Our spaceflight data further indicate that several genes whose expression patterns are important for wing vein patterning are altered at different stages of development during spaceflight. While genomic data from the prepupal stage are not available, and the prepupae is thought to be a phenocritical stage for wing vein patterning, data from spaceflight returned adult flies and late third instar larvae indicate changes in expression of key components of the Hedgehog, EGF, and related pathways. Therefore, it is possible that in future spaceflight missions different wild type and sensitized mutant background lines could be flown to investigate the use of altered wing venation in offspring developed in space as a phenotypic measure/readout by VESGEN of spaceflight-induced stress. The VESGEN software will allow a careful analysis of the response of Drosophila wing venation to space environments and other factors, such as space radiation, since these effects have not yet been systematically mapped and quantified. Other interesting software measures wing venation landmarks and wing shape related to sexual dimorphism (Kunkel and Bettencourt, 2011) or Drosophilid species (Houle et al., 2003). The VESGEN approach is distinguished by an automated, insightful grouping of vascular characteristics that have been used extensively to map other similar patterns.

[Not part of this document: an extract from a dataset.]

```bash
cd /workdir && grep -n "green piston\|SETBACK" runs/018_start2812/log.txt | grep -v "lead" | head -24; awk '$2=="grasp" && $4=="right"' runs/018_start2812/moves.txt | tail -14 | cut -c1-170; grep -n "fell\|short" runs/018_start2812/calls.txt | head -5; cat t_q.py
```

Previously perturbed vascular patterns mapped by VESGEN include: mouse coronary and intestinal vessels (Liu et al., 2009; Parsons-Wingerter and Reinecker, 2012; Vickerman et al., 2009), Arabidopsis leaf venation (Parsons-Wingerter et al., 2014), the avian chorioallantoic membrane (Vickerman et al., 2009), and the human and mouse retinas (Parsons-Wingerter et al., 2010; Vickerman et al., 2009). We propose that VESGEN mappings of healthy or pathological adaptations in vascular patterning to space environmental factors by major genetic organisms, such as Drosophila, offer sensitive, quantifiable phenotypic read-outs that help to integrate the many molecular signals generated by complex, interacting genetic pathways. Furthermore, analysis by VESGEN of the response of wing venation patterning in the Drosophila model to various types of terrestrial environmental stressors, as well as studies of different genetic mutants, can be useful for terrestrial research on developmental, environmental, and other biomedical applications.